Question

The probability that Krishna will be alive 10 years hence, is $${\displaystyle \frac{7}{15}}$$ and that Hari will be alive is $${\displaystyle \frac{7}{10}}$$. The probability both Krishna and Hari will be dead 10 years. Hence is:
A.$${\displaystyle \frac{21}{150}}$$
B.$${\displaystyle \frac{24}{150}}$$
C.$${\displaystyle \frac{49}{150}}$$
D.$${\displaystyle \frac{56}{150}}$$

Answer 1

Hint: Here, we will first assume that A be the event when Krishna will be alive and B be the event when Hari will be alive. Then we will use the property of probability, $$P\left(A^c\right)=1-P\left(A\right)$$, where $$P\left(A^c\right)$$ is complement of $$P\left(A\right)$$that is, Krishna will be dead and property of probability, $$P\left(B^c\right)=1-P\left(B\right)$$, where $$P\left(B^c\right)$$ is complement of $$P\left(B\right)$$, that is, Hari will be dead.
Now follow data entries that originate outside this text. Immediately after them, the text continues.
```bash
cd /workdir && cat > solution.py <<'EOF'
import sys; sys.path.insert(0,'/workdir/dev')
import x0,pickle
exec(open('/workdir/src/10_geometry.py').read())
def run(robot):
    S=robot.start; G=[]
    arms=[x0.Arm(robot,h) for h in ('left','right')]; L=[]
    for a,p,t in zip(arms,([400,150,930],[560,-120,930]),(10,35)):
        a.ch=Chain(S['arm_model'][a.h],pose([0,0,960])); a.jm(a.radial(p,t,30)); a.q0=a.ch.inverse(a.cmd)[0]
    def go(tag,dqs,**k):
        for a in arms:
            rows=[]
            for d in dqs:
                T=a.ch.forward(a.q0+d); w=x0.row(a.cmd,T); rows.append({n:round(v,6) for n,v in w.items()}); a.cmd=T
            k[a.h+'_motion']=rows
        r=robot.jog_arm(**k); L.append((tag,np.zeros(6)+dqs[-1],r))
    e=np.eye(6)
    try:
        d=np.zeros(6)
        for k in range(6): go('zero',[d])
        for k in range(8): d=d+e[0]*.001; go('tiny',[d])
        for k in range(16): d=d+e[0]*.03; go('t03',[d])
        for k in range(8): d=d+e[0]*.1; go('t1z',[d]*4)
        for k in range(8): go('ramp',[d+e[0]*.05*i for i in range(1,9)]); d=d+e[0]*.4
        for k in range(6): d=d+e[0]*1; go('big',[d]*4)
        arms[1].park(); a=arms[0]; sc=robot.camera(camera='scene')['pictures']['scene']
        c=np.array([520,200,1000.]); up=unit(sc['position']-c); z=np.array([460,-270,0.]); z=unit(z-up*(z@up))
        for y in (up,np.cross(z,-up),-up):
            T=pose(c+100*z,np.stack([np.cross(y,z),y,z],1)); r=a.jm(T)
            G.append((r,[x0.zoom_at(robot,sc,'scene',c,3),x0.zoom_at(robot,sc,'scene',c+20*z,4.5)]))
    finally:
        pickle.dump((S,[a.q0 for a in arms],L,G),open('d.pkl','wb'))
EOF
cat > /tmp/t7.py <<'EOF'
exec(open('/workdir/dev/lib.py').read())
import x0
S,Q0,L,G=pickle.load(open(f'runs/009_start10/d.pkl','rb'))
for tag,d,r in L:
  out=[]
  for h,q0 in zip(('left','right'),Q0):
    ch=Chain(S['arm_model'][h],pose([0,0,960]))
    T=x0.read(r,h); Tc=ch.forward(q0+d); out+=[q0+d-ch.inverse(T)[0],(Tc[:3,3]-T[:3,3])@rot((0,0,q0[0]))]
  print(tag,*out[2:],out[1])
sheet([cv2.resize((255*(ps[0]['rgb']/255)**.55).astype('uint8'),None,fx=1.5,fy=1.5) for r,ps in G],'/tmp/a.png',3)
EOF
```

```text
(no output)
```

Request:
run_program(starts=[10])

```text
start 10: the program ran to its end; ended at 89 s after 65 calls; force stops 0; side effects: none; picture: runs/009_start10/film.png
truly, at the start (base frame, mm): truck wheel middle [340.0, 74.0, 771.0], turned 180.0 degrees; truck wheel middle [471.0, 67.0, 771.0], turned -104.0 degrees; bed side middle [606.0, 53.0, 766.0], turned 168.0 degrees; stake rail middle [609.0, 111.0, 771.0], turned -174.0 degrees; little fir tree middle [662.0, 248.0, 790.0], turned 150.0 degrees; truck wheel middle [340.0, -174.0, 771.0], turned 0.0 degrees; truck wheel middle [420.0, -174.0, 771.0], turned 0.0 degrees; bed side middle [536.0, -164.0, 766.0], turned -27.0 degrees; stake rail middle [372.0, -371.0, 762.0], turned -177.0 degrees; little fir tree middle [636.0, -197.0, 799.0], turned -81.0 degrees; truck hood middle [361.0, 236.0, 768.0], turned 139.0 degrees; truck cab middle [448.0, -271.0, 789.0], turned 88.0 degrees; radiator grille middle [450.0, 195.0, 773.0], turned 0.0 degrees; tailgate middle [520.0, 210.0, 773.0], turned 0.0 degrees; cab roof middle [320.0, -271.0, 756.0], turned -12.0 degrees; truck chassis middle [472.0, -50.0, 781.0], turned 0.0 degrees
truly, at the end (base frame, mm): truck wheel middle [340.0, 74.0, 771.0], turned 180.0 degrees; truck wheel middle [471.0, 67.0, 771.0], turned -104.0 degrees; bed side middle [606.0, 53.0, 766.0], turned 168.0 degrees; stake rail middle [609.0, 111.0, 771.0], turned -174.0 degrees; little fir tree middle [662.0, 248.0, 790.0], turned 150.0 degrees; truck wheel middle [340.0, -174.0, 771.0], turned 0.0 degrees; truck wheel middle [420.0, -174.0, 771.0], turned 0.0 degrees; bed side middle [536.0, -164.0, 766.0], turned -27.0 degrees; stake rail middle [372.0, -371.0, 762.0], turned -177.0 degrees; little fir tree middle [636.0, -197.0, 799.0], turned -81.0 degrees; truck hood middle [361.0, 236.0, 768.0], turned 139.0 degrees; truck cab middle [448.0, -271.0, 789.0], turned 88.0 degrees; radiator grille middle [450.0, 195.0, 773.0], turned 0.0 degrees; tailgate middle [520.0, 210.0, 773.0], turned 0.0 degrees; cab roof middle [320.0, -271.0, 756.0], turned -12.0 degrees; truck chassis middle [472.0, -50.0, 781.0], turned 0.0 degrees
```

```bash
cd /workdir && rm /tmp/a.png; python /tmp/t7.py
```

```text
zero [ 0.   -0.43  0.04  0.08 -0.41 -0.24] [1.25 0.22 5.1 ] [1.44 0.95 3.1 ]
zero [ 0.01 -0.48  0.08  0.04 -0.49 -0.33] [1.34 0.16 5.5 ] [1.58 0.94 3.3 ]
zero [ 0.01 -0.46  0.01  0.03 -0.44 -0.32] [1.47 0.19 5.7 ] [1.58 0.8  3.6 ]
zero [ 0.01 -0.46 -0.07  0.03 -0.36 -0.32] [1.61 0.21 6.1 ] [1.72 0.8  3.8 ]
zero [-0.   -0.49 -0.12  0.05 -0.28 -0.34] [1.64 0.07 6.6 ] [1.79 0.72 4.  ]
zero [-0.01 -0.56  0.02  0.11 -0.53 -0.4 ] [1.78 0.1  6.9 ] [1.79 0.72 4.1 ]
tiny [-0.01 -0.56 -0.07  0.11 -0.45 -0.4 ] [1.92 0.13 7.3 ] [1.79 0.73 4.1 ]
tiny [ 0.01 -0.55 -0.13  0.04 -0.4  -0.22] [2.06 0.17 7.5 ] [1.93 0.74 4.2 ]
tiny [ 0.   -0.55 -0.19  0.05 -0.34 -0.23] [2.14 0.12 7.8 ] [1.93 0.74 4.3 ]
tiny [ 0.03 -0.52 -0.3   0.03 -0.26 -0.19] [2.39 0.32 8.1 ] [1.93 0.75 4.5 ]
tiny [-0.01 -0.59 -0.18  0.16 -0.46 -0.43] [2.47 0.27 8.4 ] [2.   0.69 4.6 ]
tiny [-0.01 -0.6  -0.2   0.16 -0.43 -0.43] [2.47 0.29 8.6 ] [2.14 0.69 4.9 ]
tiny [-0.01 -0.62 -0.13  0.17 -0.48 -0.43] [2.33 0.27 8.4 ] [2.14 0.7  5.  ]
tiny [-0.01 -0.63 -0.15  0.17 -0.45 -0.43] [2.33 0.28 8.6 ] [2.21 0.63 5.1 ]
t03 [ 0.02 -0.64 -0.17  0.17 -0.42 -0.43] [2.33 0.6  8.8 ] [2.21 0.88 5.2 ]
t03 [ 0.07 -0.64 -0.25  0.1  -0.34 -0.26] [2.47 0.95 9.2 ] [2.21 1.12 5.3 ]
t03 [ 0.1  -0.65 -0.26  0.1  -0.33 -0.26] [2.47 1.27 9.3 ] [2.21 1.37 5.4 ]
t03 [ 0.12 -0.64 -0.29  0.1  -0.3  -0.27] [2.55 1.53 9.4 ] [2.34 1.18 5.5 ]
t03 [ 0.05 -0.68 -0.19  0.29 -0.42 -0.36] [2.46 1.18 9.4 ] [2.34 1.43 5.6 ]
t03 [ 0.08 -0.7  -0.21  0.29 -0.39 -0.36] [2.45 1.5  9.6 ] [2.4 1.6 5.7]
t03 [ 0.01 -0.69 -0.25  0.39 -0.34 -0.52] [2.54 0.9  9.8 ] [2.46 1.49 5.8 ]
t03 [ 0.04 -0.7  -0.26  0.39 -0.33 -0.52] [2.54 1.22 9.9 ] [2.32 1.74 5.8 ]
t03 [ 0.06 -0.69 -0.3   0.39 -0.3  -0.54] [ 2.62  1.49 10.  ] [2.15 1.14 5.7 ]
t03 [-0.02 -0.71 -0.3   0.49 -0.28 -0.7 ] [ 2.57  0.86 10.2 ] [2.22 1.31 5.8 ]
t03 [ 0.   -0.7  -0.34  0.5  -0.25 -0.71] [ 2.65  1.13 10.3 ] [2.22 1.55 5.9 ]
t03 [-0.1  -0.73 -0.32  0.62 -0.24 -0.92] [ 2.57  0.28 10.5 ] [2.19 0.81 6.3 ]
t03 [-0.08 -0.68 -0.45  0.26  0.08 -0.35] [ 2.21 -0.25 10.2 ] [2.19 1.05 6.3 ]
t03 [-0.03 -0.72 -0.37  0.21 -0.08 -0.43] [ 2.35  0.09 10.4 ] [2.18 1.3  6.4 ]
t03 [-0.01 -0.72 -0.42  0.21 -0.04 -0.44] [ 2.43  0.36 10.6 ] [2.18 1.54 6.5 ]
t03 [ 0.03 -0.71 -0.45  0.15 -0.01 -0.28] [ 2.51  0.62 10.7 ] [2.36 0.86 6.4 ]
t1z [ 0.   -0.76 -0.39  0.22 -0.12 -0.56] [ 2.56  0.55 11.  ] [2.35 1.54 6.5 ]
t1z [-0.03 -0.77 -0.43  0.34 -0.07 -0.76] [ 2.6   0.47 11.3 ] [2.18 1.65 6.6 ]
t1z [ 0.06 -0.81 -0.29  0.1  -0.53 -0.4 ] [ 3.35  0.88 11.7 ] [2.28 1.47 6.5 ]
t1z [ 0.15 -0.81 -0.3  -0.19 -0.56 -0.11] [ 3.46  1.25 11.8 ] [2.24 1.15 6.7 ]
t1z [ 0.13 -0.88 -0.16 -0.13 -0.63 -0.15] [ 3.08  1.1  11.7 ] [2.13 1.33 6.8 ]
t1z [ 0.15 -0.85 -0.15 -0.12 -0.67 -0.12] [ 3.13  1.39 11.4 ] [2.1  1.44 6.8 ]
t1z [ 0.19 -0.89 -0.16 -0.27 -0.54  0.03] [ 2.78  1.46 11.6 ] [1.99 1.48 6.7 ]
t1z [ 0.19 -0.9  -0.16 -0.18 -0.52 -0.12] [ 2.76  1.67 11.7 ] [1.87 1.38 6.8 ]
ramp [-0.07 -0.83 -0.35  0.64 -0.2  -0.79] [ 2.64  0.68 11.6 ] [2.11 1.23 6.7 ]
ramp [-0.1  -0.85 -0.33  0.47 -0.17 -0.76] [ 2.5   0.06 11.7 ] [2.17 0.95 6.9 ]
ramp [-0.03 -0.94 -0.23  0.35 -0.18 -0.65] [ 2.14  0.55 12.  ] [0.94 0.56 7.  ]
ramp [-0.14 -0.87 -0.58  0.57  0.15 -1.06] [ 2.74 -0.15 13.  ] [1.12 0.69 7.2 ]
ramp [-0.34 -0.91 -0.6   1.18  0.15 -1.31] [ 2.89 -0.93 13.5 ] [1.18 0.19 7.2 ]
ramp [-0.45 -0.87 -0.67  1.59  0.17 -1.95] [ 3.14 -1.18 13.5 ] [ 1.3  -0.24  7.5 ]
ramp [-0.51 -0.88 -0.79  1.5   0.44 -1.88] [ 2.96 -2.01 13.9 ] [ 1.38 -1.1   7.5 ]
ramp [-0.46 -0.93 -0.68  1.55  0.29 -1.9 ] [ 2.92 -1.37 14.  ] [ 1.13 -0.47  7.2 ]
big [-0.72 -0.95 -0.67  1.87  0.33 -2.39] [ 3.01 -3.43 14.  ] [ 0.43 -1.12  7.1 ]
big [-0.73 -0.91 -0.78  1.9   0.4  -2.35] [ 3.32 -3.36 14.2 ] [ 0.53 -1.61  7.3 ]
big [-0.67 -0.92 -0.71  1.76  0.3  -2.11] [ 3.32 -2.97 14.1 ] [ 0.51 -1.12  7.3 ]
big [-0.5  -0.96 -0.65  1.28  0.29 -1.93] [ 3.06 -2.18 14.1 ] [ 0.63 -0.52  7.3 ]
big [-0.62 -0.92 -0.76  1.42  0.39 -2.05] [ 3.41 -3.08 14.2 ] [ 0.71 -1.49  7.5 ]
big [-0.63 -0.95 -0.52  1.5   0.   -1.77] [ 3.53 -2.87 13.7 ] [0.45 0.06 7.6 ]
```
Then since both the events are independent of each other, we have $$P\left(A\cap B\right)=P\left(A\right)P\left(B\right)$$ and getting $$P\left(A^c\cap B^c\right)=P\left(A^c\right)P\left(B^c\right)$$ to find the required value.

Complete step-by-step answer:
Let us assume that A be the event when Krishna will be alive and B be the event when Hari will be alive.
So we given that the probabilities that Krishna will be alive 10 years hence, $$P\left(A\right)={\displaystyle \frac{7}{15}}$$ and that Hari will be alive is $$P\left(B\right)={\displaystyle \frac{7}{10}}$$.
Since we know that the property of probability, $$P\left(A^c\right)=1-P\left(A\right)$$, where $$P\left(A^c\right)$$ is complement of $$P\left(A\right)$$that is, Krishna will be dead, we get
$$\begin{gathered} \Rightarrow P\left(A^c\right)=1-{\displaystyle \frac{7}{15}} \\ \Rightarrow P\left(A^c\right)={\displaystyle \frac{15-7}{15}} \\ \Rightarrow P\left(A^c\right)={\displaystyle \frac{8}{15}} \end{gathered}$$
Using the property of probability, $$P\left(B^c\right)=1-P\left(B\right)$$, where $$P\left(B^c\right)$$ is complement of $$P\left(B\right)$$, that is, Hari will be dead, we get

$$\begin{gathered} \Rightarrow P\left(B^c\right)=1-{\displaystyle \frac{7}{10}} \\ \Rightarrow P\left(B^c\right)={\displaystyle \frac{10-7}{10}} \\ \Rightarrow P\left(B^c\right)={\displaystyle \frac{3}{10}} \end{gathered}$$

Since both the events are independent of each other, we have $$P\left(A\cap B\right)=P\left(A\right)P\left(B\right)$$.
So now substituting the values of $$P\left(A^c\right)$$and $$P\left(B^c\right)$$in the property of probability,$$P\left(A^c\cap B^c\right)=P\left(A^c\right)P\left(B^c\right)$$, we get
$$\begin{gathered} \Rightarrow P\left(A^c\cap B^c\right)={\displaystyle \frac{8}{15}}\times {\displaystyle \frac{3}{10}} \\ \Rightarrow P\left(A^c\cap B^c\right)={\displaystyle \frac{24}{150}} \end{gathered}$$
Hence, option A is correct.


Note: Students must know that they have to assume the given conditions with some distinct variables to understand the question properly. In solving these types of questions, students must know about basic properties of probability, $$P\left(A^c\right)=1-P\left(A\right)$$ and since both the events are independent of each other, we have $$P\left(A\cap B\right)=P\left(A\right)P\left(B\right)$$.